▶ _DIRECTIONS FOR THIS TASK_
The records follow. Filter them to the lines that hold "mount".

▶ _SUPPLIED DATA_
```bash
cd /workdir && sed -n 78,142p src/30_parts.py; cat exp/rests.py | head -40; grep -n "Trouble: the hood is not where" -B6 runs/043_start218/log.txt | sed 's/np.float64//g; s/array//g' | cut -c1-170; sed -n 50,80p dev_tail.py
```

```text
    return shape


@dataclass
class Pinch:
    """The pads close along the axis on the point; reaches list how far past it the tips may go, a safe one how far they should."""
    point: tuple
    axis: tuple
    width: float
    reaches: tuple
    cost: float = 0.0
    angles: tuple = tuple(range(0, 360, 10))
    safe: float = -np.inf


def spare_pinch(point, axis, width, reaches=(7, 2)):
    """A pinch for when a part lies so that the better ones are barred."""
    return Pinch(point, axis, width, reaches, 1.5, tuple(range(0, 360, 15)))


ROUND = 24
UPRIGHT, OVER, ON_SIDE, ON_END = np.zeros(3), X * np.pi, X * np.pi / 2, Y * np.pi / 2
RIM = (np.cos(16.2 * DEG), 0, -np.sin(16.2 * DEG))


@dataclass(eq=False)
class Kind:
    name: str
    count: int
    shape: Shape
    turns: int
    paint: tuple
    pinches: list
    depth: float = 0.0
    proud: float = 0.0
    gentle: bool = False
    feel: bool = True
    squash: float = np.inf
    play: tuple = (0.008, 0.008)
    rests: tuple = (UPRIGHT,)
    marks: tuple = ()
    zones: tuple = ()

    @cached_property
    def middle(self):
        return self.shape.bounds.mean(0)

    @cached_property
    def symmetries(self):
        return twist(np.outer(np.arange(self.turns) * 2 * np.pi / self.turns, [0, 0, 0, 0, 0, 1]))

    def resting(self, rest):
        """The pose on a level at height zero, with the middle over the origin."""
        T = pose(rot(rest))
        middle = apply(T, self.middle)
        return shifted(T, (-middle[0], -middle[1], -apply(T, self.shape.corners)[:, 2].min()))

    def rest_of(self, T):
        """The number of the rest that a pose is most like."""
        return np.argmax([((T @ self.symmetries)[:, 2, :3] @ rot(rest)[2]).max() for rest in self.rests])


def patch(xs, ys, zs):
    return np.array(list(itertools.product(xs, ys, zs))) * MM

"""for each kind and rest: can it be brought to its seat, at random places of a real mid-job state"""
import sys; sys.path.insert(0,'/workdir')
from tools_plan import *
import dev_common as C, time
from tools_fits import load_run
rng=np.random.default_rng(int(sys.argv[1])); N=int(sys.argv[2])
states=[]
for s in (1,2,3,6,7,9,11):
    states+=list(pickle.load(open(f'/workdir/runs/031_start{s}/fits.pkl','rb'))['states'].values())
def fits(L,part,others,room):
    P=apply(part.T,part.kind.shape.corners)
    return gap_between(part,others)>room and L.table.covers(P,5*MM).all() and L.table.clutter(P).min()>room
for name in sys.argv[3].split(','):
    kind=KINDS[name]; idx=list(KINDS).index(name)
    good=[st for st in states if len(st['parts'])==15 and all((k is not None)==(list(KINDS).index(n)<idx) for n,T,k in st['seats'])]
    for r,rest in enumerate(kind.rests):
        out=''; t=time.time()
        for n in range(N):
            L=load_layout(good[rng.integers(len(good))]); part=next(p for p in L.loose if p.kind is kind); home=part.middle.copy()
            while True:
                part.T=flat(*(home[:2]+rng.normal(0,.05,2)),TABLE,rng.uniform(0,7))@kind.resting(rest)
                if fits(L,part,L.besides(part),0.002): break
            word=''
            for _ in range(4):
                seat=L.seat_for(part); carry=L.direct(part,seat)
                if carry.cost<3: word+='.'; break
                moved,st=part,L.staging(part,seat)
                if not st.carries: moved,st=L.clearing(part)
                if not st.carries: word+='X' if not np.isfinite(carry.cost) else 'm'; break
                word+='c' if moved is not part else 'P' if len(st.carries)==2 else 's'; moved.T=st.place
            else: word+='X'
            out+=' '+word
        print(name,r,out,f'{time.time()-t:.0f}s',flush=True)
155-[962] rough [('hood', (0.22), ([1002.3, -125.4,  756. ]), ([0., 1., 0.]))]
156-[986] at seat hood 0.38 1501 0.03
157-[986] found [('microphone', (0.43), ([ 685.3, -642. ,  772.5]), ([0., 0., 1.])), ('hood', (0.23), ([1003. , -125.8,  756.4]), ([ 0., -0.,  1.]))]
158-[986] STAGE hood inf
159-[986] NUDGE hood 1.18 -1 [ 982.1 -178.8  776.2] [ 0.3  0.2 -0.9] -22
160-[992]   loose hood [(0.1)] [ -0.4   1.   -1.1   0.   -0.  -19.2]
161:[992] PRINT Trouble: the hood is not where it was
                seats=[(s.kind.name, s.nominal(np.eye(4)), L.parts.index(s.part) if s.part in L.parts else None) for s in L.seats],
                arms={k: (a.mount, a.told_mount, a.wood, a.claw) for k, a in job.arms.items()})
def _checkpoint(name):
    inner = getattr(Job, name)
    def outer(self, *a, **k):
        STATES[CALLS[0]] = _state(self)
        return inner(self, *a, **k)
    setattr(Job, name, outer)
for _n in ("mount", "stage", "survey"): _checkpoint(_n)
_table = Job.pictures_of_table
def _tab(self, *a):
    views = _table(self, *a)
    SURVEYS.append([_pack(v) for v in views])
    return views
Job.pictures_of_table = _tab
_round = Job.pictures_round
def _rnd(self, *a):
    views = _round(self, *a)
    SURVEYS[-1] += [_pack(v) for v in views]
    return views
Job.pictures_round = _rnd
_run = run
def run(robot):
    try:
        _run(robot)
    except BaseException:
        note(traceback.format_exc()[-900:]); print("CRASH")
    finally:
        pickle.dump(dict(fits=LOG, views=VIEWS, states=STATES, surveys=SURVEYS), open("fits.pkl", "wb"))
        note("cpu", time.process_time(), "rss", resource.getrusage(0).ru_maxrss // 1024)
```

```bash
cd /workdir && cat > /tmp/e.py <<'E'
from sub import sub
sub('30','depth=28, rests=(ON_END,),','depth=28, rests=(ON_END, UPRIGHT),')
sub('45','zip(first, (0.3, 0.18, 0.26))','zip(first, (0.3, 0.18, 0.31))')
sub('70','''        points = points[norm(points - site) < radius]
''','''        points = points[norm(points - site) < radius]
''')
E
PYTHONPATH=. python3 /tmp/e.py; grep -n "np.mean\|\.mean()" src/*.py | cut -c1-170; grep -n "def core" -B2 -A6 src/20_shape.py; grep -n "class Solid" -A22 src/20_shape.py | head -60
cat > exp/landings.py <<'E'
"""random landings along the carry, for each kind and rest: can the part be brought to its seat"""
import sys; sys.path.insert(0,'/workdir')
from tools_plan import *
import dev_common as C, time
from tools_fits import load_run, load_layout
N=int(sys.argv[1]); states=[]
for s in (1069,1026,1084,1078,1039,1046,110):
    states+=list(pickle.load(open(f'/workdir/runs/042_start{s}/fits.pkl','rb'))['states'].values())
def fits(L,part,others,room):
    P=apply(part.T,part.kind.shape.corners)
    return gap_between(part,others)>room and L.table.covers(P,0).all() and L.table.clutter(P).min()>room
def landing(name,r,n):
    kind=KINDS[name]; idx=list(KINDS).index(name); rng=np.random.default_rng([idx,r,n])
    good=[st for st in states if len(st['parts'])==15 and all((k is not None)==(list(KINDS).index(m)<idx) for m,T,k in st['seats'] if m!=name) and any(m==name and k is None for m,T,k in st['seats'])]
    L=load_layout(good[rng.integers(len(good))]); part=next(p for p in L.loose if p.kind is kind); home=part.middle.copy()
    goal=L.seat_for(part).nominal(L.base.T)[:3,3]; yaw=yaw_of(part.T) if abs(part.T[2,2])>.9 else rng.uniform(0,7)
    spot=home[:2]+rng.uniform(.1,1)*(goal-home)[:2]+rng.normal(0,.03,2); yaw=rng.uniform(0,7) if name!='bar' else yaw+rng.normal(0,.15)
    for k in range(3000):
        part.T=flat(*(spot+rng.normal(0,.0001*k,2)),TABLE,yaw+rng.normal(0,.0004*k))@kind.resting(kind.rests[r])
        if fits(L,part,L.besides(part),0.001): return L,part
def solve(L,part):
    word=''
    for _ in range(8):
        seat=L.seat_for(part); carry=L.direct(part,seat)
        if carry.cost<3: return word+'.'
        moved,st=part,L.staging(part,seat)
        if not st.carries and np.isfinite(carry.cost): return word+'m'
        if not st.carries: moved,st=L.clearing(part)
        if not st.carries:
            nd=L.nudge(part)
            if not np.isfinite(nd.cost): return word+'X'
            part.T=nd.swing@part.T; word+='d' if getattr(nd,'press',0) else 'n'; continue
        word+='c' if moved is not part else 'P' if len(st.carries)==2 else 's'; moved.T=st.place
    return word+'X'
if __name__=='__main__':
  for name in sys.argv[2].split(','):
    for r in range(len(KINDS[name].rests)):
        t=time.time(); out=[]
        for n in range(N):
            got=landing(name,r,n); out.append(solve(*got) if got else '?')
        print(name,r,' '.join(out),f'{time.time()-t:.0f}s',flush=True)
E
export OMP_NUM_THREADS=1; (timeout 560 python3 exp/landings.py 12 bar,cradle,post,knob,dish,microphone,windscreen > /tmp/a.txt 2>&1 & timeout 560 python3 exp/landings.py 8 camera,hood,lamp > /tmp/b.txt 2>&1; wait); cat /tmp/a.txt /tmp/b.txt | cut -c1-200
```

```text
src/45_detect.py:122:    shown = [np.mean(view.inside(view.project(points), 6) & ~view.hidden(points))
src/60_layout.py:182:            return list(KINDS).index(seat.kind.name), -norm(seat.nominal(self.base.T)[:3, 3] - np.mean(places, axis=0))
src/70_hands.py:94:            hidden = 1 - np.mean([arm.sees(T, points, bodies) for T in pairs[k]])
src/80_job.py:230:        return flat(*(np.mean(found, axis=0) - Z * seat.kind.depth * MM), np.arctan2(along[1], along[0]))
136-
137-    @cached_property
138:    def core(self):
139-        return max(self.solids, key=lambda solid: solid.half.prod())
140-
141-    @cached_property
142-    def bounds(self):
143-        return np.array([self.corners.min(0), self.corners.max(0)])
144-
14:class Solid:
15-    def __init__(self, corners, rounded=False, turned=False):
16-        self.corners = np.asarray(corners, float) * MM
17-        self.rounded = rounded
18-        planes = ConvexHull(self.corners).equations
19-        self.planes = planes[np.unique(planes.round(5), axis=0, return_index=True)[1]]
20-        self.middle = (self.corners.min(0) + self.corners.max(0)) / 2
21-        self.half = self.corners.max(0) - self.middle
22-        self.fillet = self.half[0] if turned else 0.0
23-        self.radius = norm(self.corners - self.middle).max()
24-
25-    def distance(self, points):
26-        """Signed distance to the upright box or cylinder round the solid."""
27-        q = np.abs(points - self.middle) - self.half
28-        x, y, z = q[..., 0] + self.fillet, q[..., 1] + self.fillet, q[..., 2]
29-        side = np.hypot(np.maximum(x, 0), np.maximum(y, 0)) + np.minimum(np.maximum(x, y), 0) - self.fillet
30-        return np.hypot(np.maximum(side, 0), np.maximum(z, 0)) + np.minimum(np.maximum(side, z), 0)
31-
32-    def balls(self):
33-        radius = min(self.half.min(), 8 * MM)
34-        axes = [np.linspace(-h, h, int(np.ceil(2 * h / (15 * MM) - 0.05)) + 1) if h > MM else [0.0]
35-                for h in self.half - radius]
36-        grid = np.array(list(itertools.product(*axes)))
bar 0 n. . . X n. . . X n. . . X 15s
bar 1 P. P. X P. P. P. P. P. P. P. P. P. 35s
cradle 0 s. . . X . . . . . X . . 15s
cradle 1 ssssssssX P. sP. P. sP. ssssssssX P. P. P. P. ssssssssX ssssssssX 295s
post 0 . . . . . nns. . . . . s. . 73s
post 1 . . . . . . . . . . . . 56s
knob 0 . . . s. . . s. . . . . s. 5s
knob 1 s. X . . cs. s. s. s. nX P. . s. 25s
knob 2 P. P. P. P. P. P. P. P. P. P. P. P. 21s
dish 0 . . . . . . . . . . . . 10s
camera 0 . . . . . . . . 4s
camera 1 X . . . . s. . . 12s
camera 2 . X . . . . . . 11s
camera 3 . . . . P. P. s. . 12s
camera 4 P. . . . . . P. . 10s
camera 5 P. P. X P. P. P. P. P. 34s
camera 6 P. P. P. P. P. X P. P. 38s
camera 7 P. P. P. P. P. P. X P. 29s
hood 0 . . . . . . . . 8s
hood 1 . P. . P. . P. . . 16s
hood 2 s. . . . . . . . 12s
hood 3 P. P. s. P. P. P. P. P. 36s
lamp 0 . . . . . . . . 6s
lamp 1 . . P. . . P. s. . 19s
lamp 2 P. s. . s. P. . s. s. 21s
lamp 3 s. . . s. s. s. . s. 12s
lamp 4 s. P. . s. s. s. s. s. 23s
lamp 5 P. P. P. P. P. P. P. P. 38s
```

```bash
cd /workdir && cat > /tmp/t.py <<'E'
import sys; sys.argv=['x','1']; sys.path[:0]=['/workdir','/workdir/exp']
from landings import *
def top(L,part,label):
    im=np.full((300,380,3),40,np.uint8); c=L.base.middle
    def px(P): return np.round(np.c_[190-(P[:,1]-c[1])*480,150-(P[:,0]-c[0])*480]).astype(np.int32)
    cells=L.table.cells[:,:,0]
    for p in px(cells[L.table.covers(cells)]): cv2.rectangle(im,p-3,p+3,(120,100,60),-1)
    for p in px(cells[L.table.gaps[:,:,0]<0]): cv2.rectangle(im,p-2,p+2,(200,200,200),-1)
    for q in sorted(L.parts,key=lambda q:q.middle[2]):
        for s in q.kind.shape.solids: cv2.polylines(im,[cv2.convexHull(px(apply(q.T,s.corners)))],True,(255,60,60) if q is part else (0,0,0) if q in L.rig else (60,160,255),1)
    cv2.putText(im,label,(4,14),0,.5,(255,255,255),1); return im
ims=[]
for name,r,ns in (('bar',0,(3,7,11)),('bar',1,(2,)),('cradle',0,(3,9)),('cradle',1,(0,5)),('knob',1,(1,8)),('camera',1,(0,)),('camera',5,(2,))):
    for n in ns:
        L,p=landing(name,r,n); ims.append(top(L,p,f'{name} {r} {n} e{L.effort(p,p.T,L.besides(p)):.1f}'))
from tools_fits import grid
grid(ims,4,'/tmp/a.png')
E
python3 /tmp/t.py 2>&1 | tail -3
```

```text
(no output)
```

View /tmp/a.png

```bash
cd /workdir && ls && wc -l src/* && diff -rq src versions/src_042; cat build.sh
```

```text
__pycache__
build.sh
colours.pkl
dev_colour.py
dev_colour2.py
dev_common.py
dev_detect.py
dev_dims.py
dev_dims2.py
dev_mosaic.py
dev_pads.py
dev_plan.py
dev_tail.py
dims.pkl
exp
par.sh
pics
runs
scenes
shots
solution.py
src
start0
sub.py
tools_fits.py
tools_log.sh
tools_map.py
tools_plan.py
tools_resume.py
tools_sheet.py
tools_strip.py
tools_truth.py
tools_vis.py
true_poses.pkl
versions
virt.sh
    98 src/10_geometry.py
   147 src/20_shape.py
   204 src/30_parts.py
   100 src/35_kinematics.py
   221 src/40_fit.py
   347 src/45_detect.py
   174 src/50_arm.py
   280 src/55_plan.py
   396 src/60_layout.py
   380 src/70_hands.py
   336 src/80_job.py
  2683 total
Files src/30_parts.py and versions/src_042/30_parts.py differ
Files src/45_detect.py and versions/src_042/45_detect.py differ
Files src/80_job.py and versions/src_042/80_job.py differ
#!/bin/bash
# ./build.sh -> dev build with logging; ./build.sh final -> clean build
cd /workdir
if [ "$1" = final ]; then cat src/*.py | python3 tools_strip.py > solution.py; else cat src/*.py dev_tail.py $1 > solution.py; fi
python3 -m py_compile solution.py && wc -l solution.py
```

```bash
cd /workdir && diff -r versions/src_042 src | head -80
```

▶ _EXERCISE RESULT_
                arms={k: (a.mount, a.told_mount, a.wood, a.claw) for k, a in job.arms.items()})
for _n in ("mount", "stage", "survey"): _checkpoint(_n)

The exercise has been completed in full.